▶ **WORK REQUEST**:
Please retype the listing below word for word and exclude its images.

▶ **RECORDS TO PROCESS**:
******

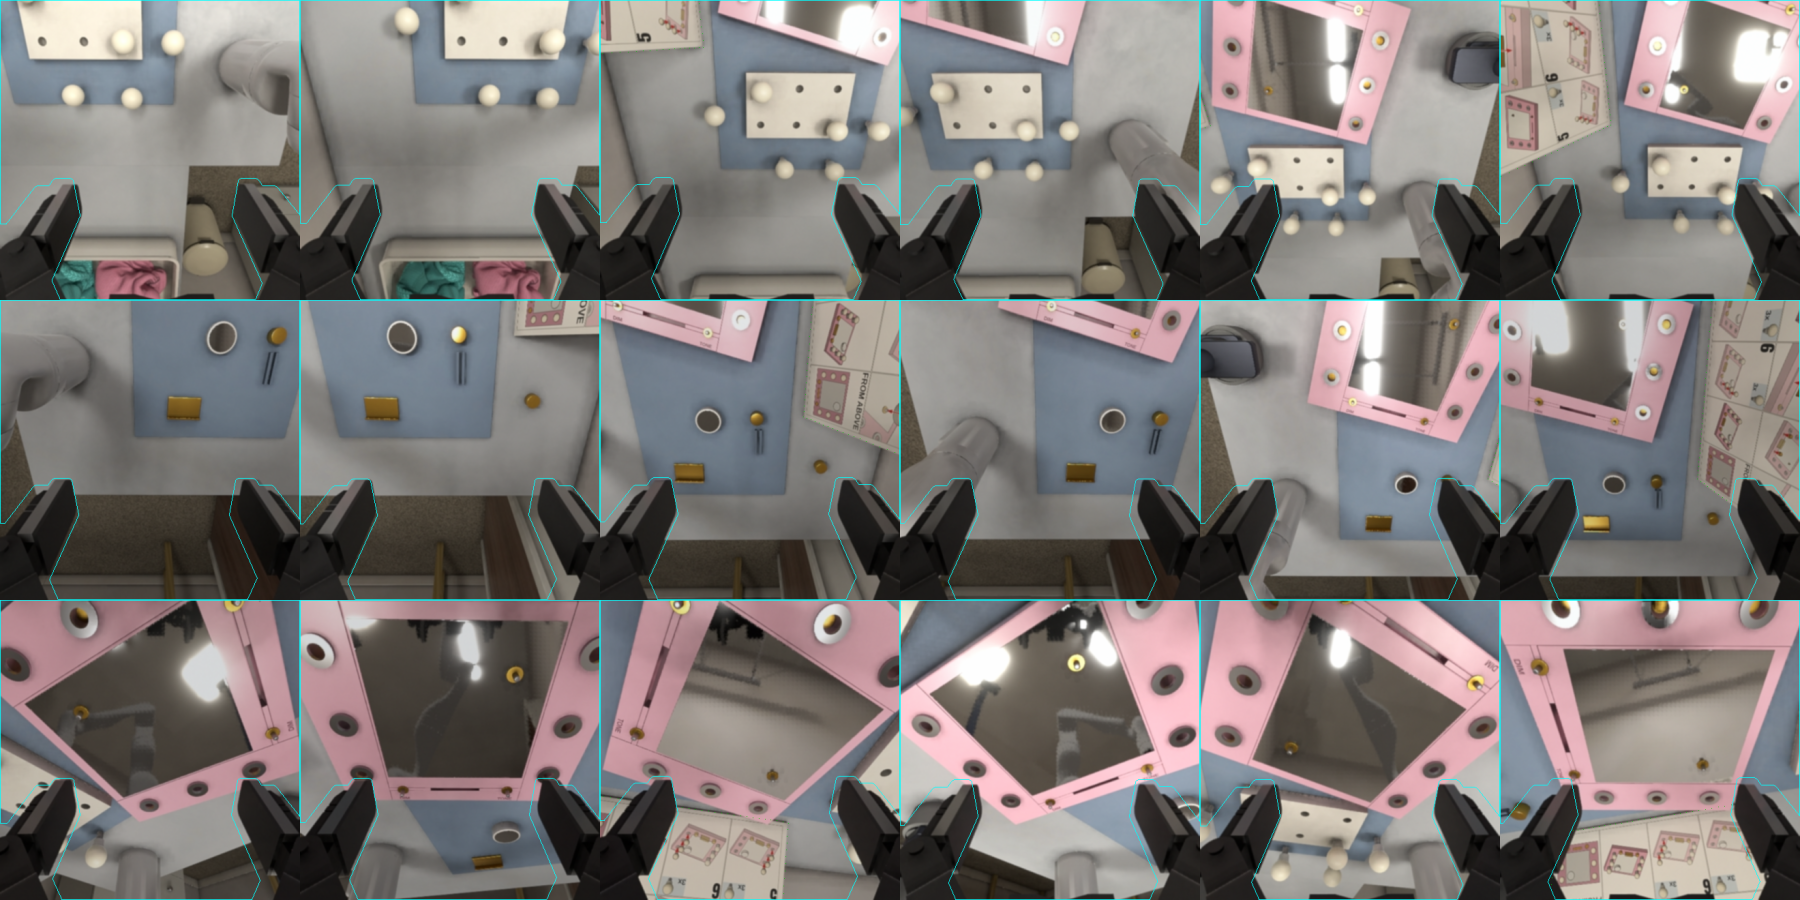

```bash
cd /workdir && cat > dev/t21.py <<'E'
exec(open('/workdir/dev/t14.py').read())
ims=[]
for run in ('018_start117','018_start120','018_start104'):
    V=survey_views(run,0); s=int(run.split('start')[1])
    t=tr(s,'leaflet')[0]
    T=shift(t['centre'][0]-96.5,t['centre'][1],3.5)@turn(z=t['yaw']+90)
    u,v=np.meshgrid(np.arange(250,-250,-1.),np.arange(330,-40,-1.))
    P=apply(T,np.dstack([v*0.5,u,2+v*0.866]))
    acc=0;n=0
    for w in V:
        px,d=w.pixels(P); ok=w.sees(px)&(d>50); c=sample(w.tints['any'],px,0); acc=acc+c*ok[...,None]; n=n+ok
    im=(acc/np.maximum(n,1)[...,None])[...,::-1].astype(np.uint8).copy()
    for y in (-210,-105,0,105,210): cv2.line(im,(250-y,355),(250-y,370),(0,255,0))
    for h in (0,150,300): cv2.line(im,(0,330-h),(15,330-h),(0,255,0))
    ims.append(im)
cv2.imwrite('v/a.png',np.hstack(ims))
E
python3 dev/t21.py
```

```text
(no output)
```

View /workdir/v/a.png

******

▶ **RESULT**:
```bash
cd /workdir && cat > dev/t21.py <<'E'
exec(open('/workdir/dev/t14.py').read())
ims=[]
for run in ('018_start117','018_start120','018_start104'):
    V=survey_views(run,0); s=int(run.split('start')[1])
    t=tr(s,'leaflet')[0]
    T=shift(t['centre'][0]-96.5,t['centre'][1],3.5)@turn(z=t['yaw']+90)
    u,v=np.meshgrid(np.arange(250,-250,-1.),np.arange(330,-40,-1.))
    P=apply(T,np.dstack([v*0.5,u,2+v*0.866]))
    acc=0;n=0
    for w in V:
        px,d=w.pixels(P); ok=w.sees(px)&(d>50); c=sample(w.tints['any'],px,0); acc=acc+c*ok[...,None]; n=n+ok
    im=(acc/np.maximum(n,1)[...,None])[...,::-1].astype(np.uint8).copy()
    for y in (-210,-105,0,105,210): cv2.line(im,(250-y,355),(250-y,370),(0,255,0))
    for h in (0,150,300): cv2.line(im,(0,330-h),(15,330-h),(0,255,0))
    ims.append(im)
cv2.imwrite('v/a.png',np.hstack(ims))
E
python3 dev/t21.py
```

```text
(no output)
```

View /workdir/v/a.png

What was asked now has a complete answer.